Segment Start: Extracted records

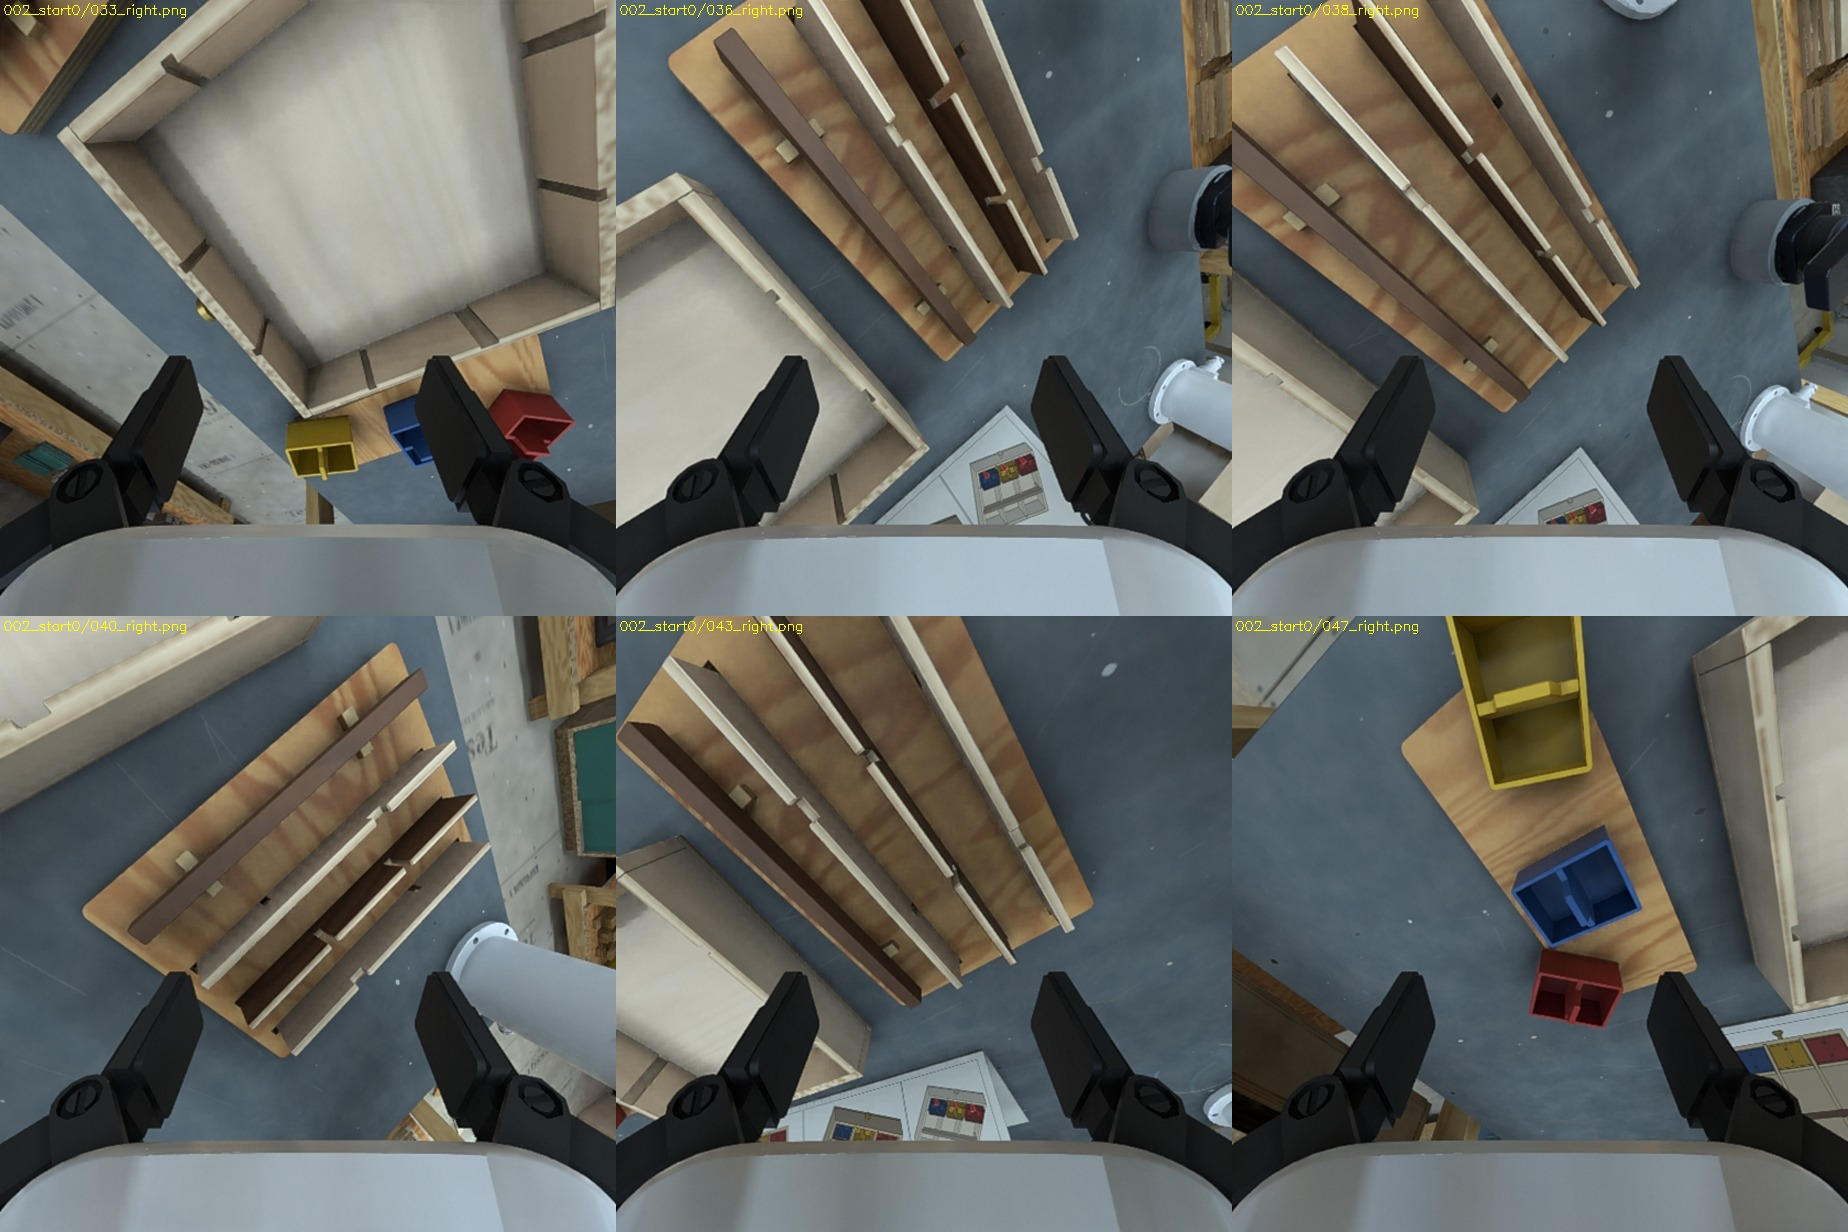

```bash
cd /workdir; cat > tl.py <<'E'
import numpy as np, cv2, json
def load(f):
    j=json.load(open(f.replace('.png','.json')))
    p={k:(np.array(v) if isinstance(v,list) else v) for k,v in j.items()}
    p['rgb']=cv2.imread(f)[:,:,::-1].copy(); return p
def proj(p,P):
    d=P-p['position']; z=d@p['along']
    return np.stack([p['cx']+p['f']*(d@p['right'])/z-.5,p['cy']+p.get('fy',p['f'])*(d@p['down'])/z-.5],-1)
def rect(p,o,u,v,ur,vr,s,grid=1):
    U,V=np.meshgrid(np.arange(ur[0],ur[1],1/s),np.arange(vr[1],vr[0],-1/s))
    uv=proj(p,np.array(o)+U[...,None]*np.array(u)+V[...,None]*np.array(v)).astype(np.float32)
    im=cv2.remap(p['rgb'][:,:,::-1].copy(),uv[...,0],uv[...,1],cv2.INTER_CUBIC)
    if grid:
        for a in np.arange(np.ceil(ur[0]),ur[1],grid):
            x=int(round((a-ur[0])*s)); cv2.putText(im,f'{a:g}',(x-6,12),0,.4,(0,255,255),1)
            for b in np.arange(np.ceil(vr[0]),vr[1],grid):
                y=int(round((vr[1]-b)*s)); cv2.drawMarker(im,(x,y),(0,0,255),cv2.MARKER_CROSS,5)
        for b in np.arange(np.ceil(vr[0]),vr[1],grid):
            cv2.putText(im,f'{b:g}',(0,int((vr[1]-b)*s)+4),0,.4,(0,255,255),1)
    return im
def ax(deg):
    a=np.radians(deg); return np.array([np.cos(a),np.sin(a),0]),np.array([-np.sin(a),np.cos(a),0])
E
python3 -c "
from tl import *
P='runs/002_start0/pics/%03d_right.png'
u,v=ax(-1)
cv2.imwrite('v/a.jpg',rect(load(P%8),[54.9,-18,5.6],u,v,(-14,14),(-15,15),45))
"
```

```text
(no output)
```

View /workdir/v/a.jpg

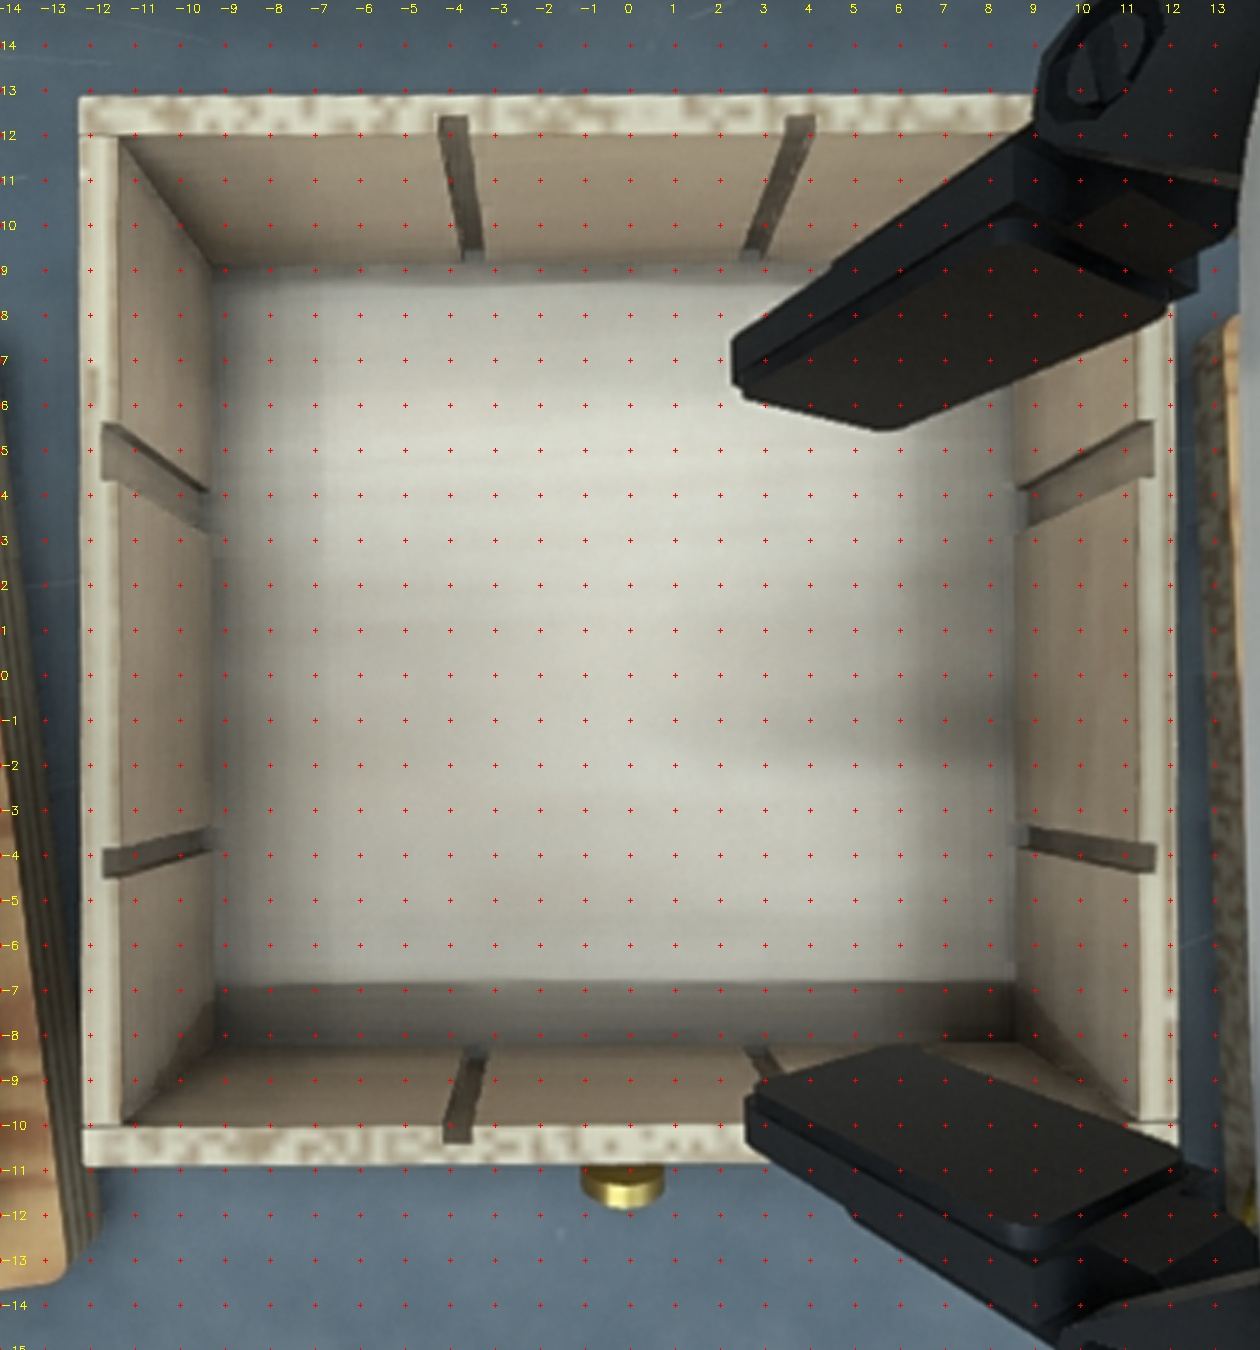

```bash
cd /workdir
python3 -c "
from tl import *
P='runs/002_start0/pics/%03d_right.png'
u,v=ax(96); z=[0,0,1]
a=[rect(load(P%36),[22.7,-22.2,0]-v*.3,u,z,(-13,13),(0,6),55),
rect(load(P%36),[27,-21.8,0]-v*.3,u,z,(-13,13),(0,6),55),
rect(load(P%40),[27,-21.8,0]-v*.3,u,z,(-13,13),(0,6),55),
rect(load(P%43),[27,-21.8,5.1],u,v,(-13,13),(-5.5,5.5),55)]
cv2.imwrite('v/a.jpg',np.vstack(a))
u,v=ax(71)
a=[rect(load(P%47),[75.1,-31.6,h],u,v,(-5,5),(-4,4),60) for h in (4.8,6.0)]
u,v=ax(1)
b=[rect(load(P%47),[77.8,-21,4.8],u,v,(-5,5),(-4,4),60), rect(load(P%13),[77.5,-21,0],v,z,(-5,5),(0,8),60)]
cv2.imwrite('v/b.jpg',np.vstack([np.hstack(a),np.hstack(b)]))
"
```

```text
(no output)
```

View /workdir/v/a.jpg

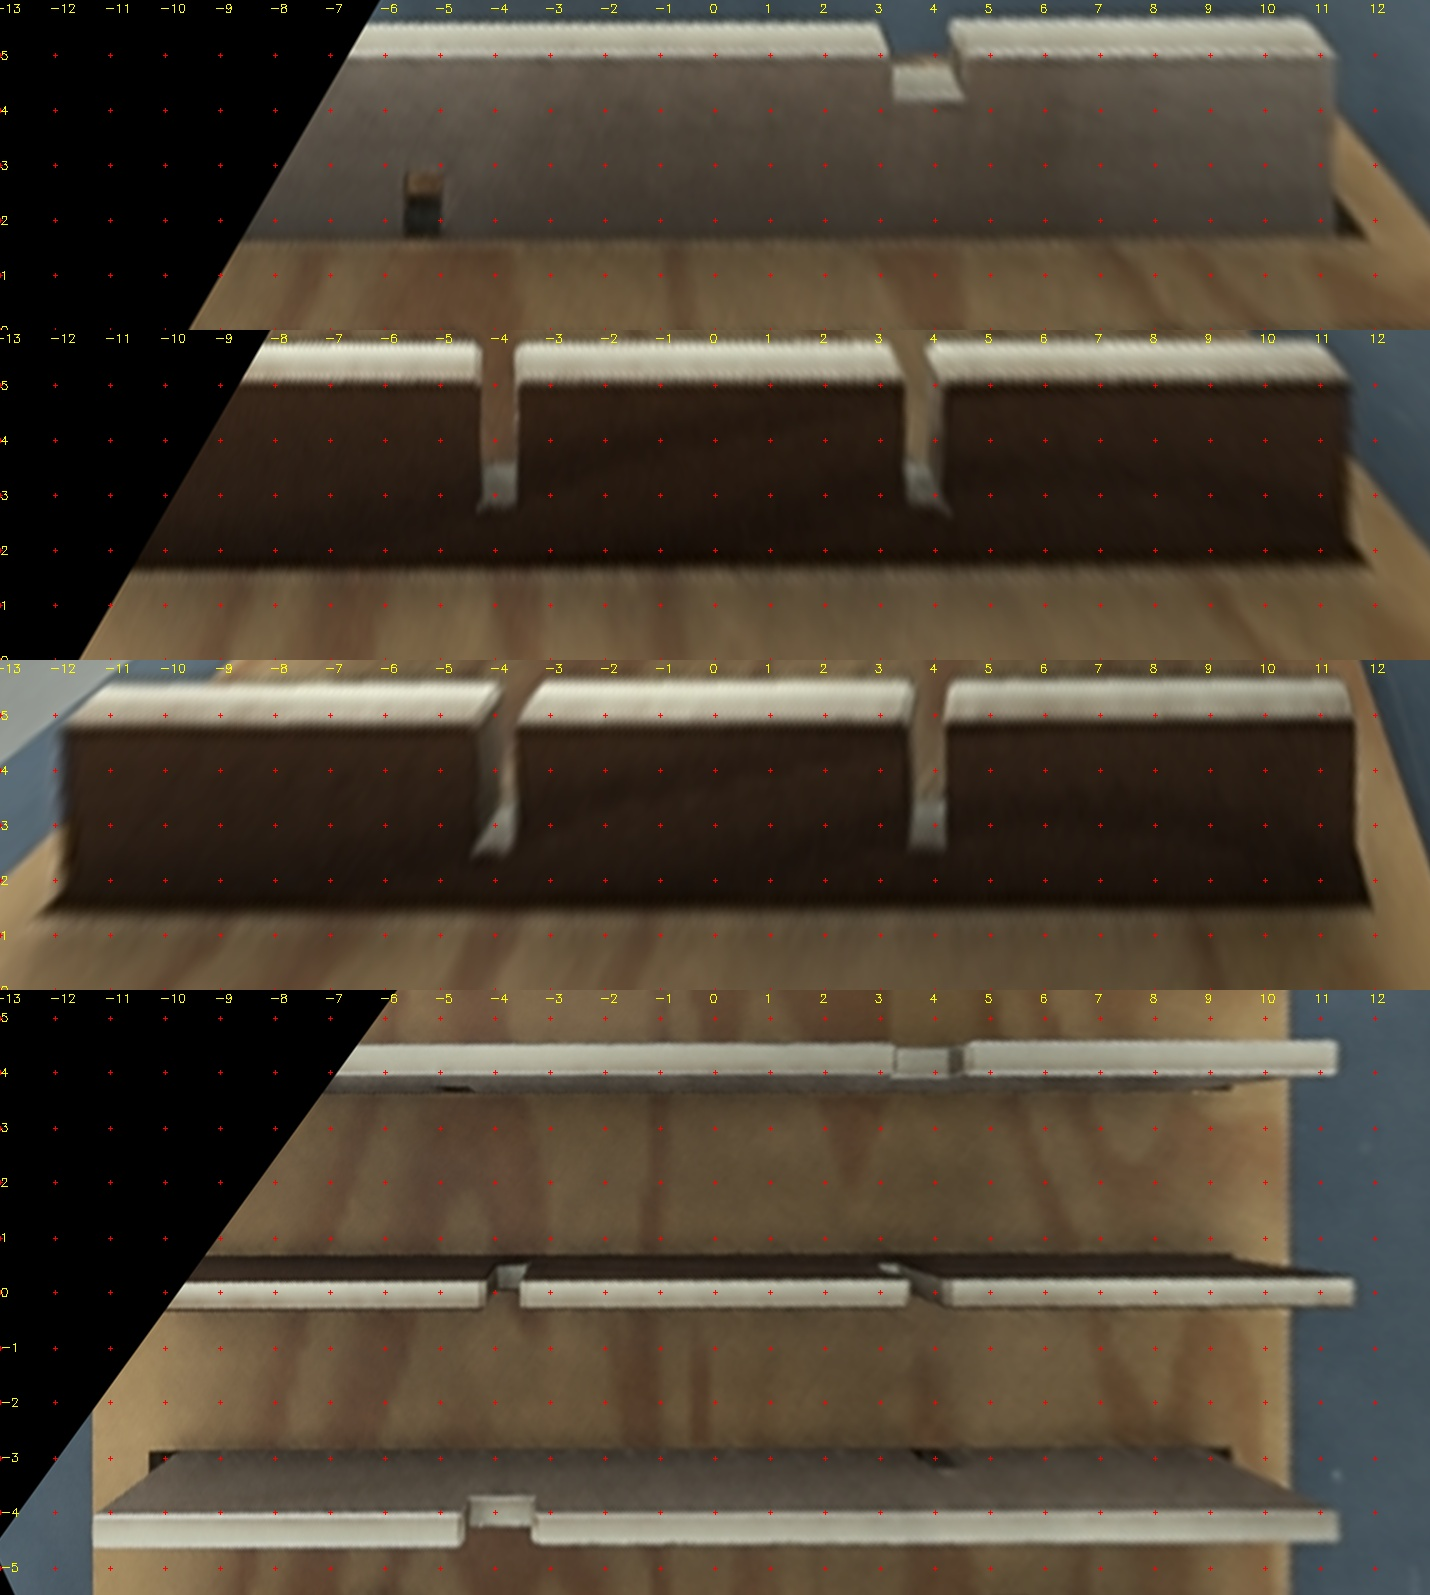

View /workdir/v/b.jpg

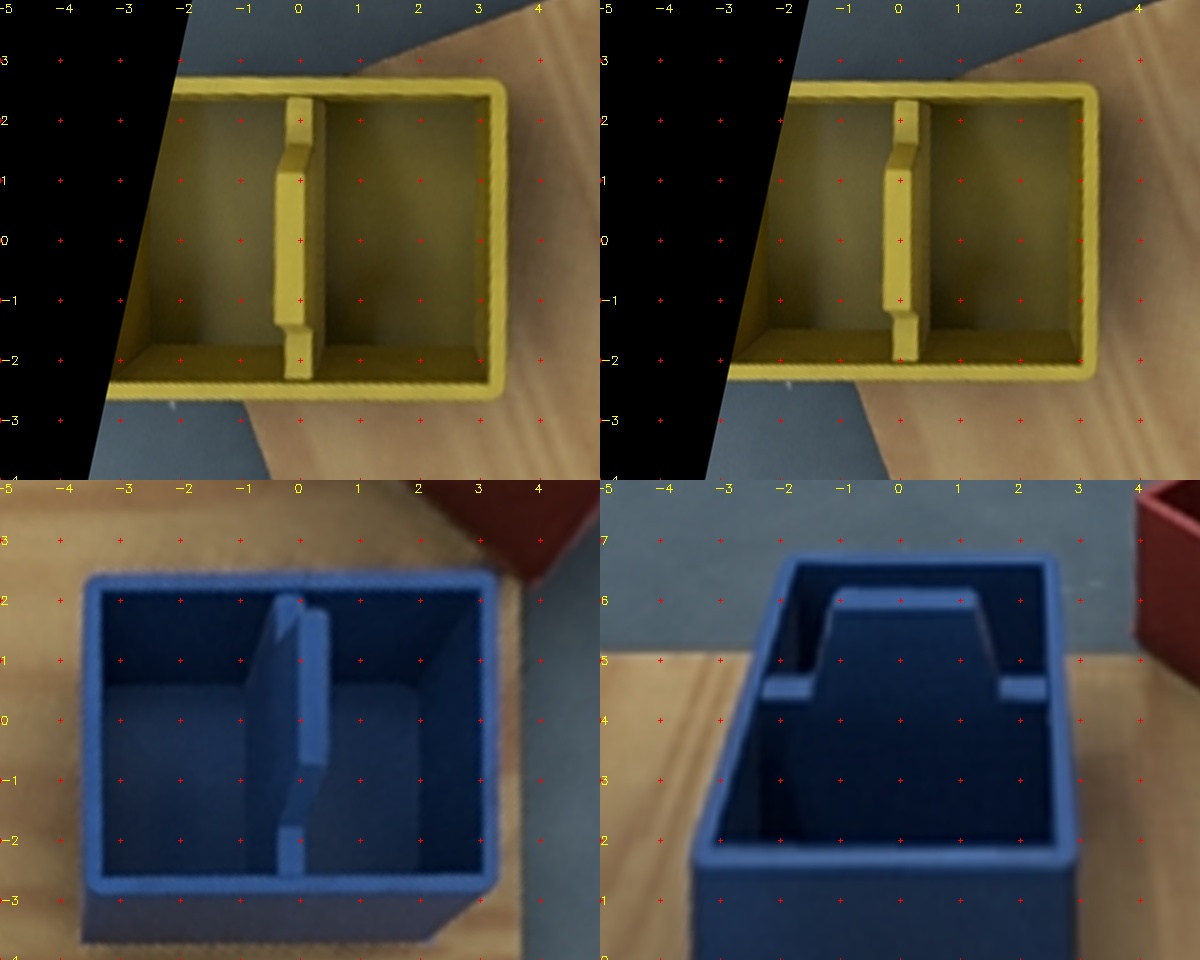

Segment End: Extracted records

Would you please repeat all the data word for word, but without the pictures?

```bash
cd /workdir; cat > tl.py <<'E'
import numpy as np, cv2, json
def load(f):
    j=json.load(open(f.replace('.png','.json')))
    p={k:(np.array(v) if isinstance(v,list) else v) for k,v in j.items()}
    p['rgb']=cv2.imread(f)[:,:,::-1].copy(); return p
def proj(p,P):
    d=P-p['position']; z=d@p['along']
    return np.stack([p['cx']+p['f']*(d@p['right'])/z-.5,p['cy']+p.get('fy',p['f'])*(d@p['down'])/z-.5],-1)
def rect(p,o,u,v,ur,vr,s,grid=1):
    U,V=np.meshgrid(np.arange(ur[0],ur[1],1/s),np.arange(vr[1],vr[0],-1/s))
    uv=proj(p,np.array(o)+U[...,None]*np.array(u)+V[...,None]*np.array(v)).astype(np.float32)
    im=cv2.remap(p['rgb'][:,:,::-1].copy(),uv[...,0],uv[...,1],cv2.INTER_CUBIC)
    if grid:
        for a in np.arange(np.ceil(ur[0]),ur[1],grid):
            x=int(round((a-ur[0])*s)); cv2.putText(im,f'{a:g}',(x-6,12),0,.4,(0,255,255),1)
            for b in np.arange(np.ceil(vr[0]),vr[1],grid):
                y=int(round((vr[1]-b)*s)); cv2.drawMarker(im,(x,y),(0,0,255),cv2.MARKER_CROSS,5)
        for b in np.arange(np.ceil(vr[0]),vr[1],grid):
            cv2.putText(im,f'{b:g}',(0,int((vr[1]-b)*s)+4),0,.4,(0,255,255),1)
    return im
def ax(deg):
    a=np.radians(deg); return np.array([np.cos(a),np.sin(a),0]),np.array([-np.sin(a),np.cos(a),0])
E
python3 -c "
from tl import *
P='runs/002_start0/pics/%03d_right.png'
u,v=ax(-1)
cv2.imwrite('v/a.jpg',rect(load(P%8),[54.9,-18,5.6],u,v,(-14,14),(-15,15),45))
"
```

```text
(no output)
```

View /workdir/v/a.jpg


```bash
cd /workdir
python3 -c "
from tl import *
P='runs/002_start0/pics/%03d_right.png'
u,v=ax(96); z=[0,0,1]
a=[rect(load(P%36),[22.7,-22.2,0]-v*.3,u,z,(-13,13),(0,6),55),
rect(load(P%36),[27,-21.8,0]-v*.3,u,z,(-13,13),(0,6),55),
rect(load(P%40),[27,-21.8,0]-v*.3,u,z,(-13,13),(0,6),55),
rect(load(P%43),[27,-21.8,5.1],u,v,(-13,13),(-5.5,5.5),55)]
cv2.imwrite('v/a.jpg',np.vstack(a))
u,v=ax(71)
a=[rect(load(P%47),[75.1,-31.6,h],u,v,(-5,5),(-4,4),60) for h in (4.8,6.0)]
u,v=ax(1)
b=[rect(load(P%47),[77.8,-21,4.8],u,v,(-5,5),(-4,4),60), rect(load(P%13),[77.5,-21,0],v,z,(-5,5),(0,8),60)]
cv2.imwrite('v/b.jpg',np.vstack([np.hstack(a),np.hstack(b)]))
"
```

```text
(no output)
```

View /workdir/v/a.jpg


View /workdir/v/b.jpg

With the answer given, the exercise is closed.